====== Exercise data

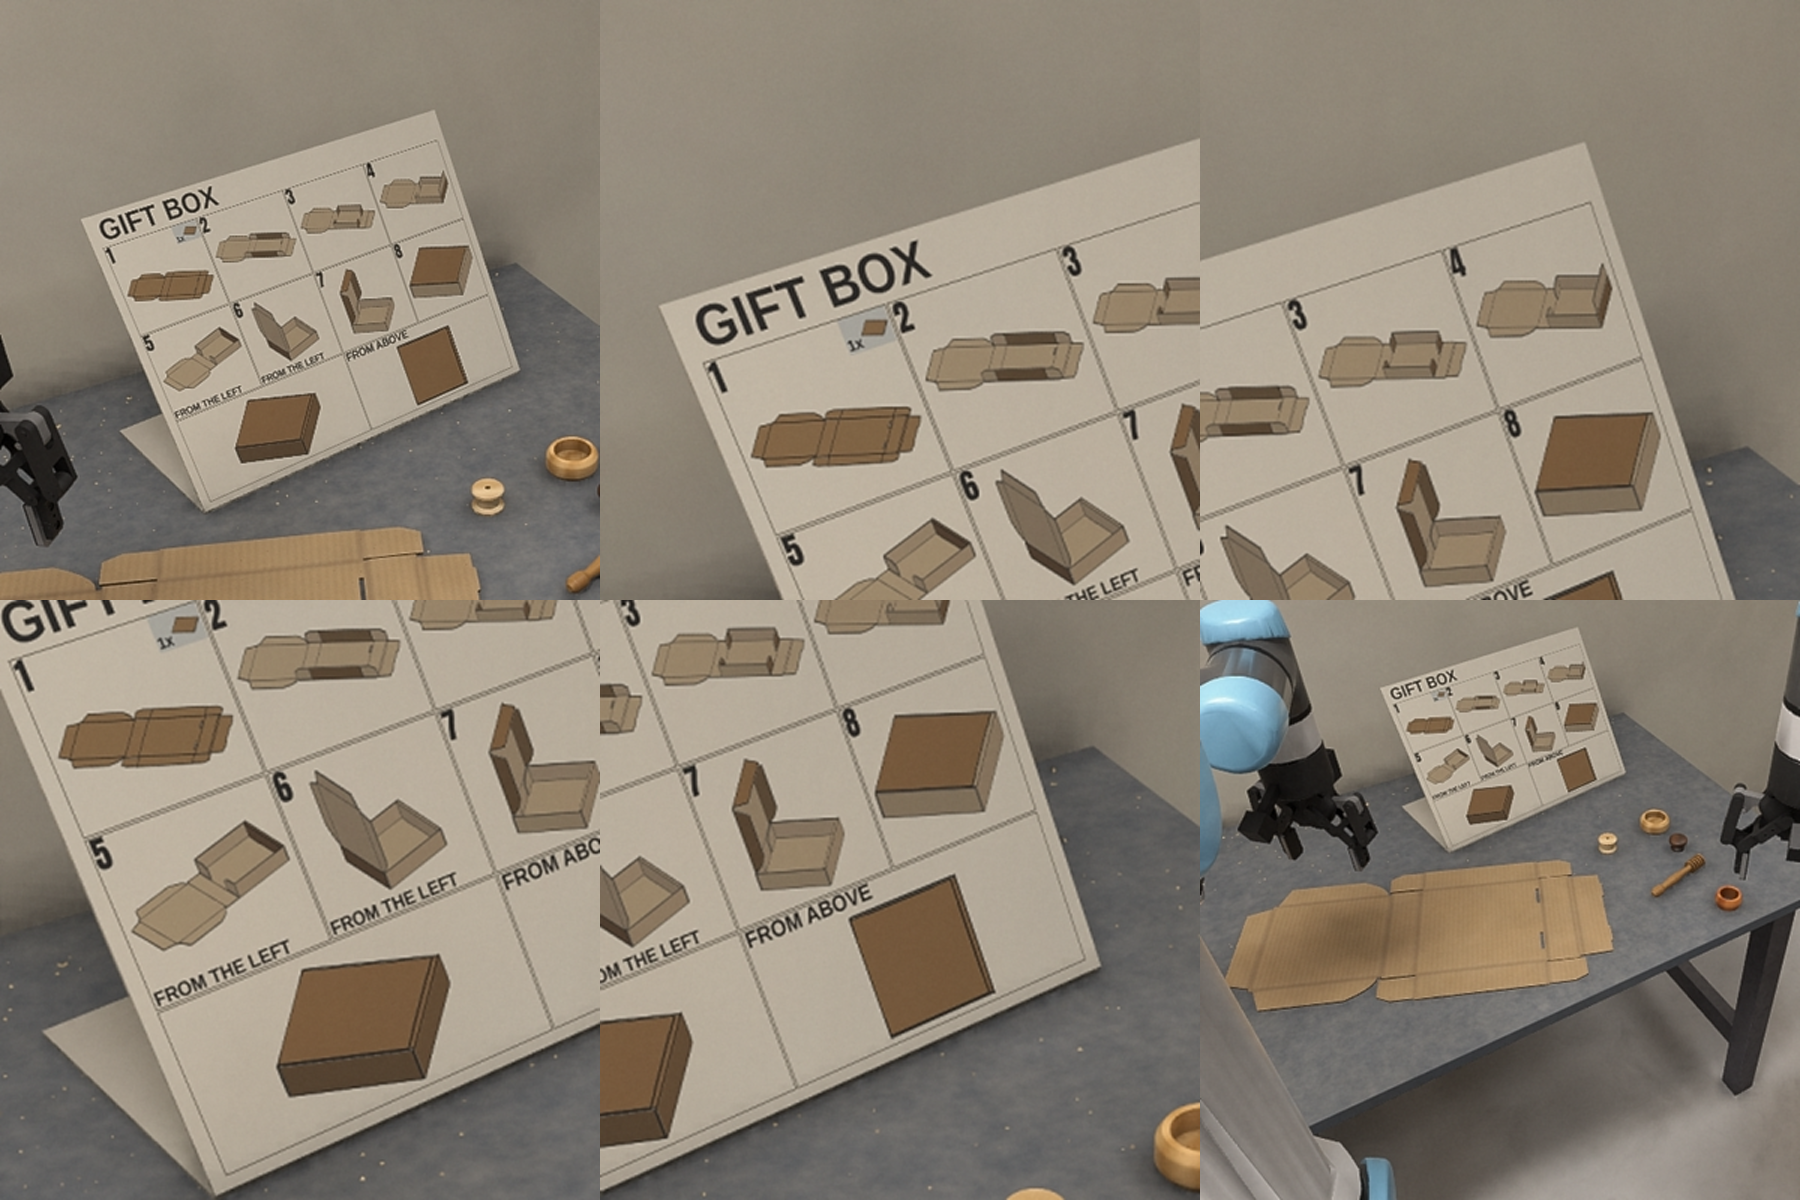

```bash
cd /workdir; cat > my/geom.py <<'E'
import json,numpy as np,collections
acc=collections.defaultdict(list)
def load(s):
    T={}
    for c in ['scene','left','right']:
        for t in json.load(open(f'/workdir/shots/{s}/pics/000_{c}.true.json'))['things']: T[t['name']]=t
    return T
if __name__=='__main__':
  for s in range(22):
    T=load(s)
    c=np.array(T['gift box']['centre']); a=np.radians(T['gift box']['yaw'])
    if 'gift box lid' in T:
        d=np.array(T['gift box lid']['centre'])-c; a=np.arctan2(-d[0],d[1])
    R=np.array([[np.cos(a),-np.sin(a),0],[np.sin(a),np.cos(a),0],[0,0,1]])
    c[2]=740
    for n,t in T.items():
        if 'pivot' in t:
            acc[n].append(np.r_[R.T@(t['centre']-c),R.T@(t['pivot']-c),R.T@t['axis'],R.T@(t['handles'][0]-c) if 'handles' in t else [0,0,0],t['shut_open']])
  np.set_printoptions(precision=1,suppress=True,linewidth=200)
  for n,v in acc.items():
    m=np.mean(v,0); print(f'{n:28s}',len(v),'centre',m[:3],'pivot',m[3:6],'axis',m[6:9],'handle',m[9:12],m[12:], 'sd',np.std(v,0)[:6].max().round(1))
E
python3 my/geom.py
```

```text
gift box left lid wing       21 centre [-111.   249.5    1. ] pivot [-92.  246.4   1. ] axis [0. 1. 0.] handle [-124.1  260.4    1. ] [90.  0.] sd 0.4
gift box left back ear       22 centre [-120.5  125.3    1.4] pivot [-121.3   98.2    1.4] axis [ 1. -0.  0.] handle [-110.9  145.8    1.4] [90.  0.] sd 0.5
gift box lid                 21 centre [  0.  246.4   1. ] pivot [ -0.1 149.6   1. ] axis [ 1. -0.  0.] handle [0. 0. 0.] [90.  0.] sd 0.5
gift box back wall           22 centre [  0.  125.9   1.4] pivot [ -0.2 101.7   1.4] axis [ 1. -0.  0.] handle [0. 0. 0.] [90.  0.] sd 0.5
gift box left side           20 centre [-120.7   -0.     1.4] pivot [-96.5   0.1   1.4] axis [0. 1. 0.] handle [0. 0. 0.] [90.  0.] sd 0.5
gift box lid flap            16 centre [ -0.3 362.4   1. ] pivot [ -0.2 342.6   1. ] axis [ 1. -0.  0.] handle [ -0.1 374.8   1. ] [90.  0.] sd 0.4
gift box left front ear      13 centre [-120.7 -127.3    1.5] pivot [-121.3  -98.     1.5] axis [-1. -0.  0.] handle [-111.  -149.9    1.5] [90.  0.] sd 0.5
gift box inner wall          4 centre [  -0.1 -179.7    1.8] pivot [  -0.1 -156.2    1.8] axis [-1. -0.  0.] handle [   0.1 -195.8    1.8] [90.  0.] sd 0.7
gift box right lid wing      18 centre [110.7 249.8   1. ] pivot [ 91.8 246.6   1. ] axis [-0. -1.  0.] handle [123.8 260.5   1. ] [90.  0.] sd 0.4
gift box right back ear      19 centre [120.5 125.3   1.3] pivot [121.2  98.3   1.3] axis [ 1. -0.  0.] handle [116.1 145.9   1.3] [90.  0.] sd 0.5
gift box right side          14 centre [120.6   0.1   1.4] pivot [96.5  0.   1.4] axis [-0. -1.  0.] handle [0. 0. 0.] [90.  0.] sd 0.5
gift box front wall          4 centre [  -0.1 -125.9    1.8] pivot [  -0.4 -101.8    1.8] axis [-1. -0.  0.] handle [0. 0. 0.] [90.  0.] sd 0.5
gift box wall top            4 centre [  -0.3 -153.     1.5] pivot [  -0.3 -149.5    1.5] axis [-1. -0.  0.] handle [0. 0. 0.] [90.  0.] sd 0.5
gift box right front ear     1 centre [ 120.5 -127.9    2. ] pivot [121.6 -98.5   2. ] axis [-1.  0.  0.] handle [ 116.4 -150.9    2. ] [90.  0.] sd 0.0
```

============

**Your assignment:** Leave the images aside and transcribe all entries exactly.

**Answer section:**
```bash
cd /workdir; cat > my/geom.py <<'E'
import json,numpy as np,collections
acc=collections.defaultdict(list)
def load(s):
    T={}
    for c in ['scene','left','right']:
        for t in json.load(open(f'/workdir/shots/{s}/pics/000_{c}.true.json'))['things']: T[t['name']]=t
    return T
if __name__=='__main__':
  for s in range(22):
    T=load(s)
    c=np.array(T['gift box']['centre']); a=np.radians(T['gift box']['yaw'])
    if 'gift box lid' in T:
        d=np.array(T['gift box lid']['centre'])-c; a=np.arctan2(-d[0],d[1])
    R=np.array([[np.cos(a),-np.sin(a),0],[np.sin(a),np.cos(a),0],[0,0,1]])
    c[2]=740
    for n,t in T.items():
        if 'pivot' in t:
            acc[n].append(np.r_[R.T@(t['centre']-c),R.T@(t['pivot']-c),R.T@t['axis'],R.T@(t['handles'][0]-c) if 'handles' in t else [0,0,0],t['shut_open']])
  np.set_printoptions(precision=1,suppress=True,linewidth=200)
  for n,v in acc.items():
    m=np.mean(v,0); print(f'{n:28s}',len(v),'centre',m[:3],'pivot',m[3:6],'axis',m[6:9],'handle',m[9:12],m[12:], 'sd',np.std(v,0)[:6].max().round(1))
E
python3 my/geom.py
```

```text
gift box left lid wing       21 centre [-111.   249.5    1. ] pivot [-92.  246.4   1. ] axis [0. 1. 0.] handle [-124.1  260.4    1. ] [90.  0.] sd 0.4
gift box left back ear       22 centre [-120.5  125.3    1.4] pivot [-121.3   98.2    1.4] axis [ 1. -0.  0.] handle [-110.9  145.8    1.4] [90.  0.] sd 0.5
gift box lid                 21 centre [  0.  246.4   1. ] pivot [ -0.1 149.6   1. ] axis [ 1. -0.  0.] handle [0. 0. 0.] [90.  0.] sd 0.5
gift box back wall           22 centre [  0.  125.9   1.4] pivot [ -0.2 101.7   1.4] axis [ 1. -0.  0.] handle [0. 0. 0.] [90.  0.] sd 0.5
gift box left side           20 centre [-120.7   -0.     1.4] pivot [-96.5   0.1   1.4] axis [0. 1. 0.] handle [0. 0. 0.] [90.  0.] sd 0.5
gift box lid flap            16 centre [ -0.3 362.4   1. ] pivot [ -0.2 342.6   1. ] axis [ 1. -0.  0.] handle [ -0.1 374.8   1. ] [90.  0.] sd 0.4
gift box left front ear      13 centre [-120.7 -127.3    1.5] pivot [-121.3  -98.     1.5] axis [-1. -0.  0.] handle [-111.  -149.9    1.5] [90.  0.] sd 0.5
gift box inner wall          4 centre [  -0.1 -179.7    1.8] pivot [  -0.1 -156.2    1.8] axis [-1. -0.  0.] handle [   0.1 -195.8    1.8] [90.  0.] sd 0.7
gift box right lid wing      18 centre [110.7 249.8   1. ] pivot [ 91.8 246.6   1. ] axis [-0. -1.  0.] handle [123.8 260.5   1. ] [90.  0.] sd 0.4
gift box right back ear      19 centre [120.5 125.3   1.3] pivot [121.2  98.3   1.3] axis [ 1. -0.  0.] handle [116.1 145.9   1.3] [90.  0.] sd 0.5
gift box right side          14 centre [120.6   0.1   1.4] pivot [96.5  0.   1.4] axis [-0. -1.  0.] handle [0. 0. 0.] [90.  0.] sd 0.5
gift box front wall          4 centre [  -0.1 -125.9    1.8] pivot [  -0.4 -101.8    1.8] axis [-1. -0.  0.] handle [0. 0. 0.] [90.  0.] sd 0.5
gift box wall top            4 centre [  -0.3 -153.     1.5] pivot [  -0.3 -149.5    1.5] axis [-1. -0.  0.] handle [0. 0. 0.] [90.  0.] sd 0.5
gift box right front ear     1 centre [ 120.5 -127.9    2. ] pivot [121.6 -98.5   2. ] axis [-1.  0.  0.] handle [ 116.4 -150.9    2. ] [90.  0.] sd 0.0
```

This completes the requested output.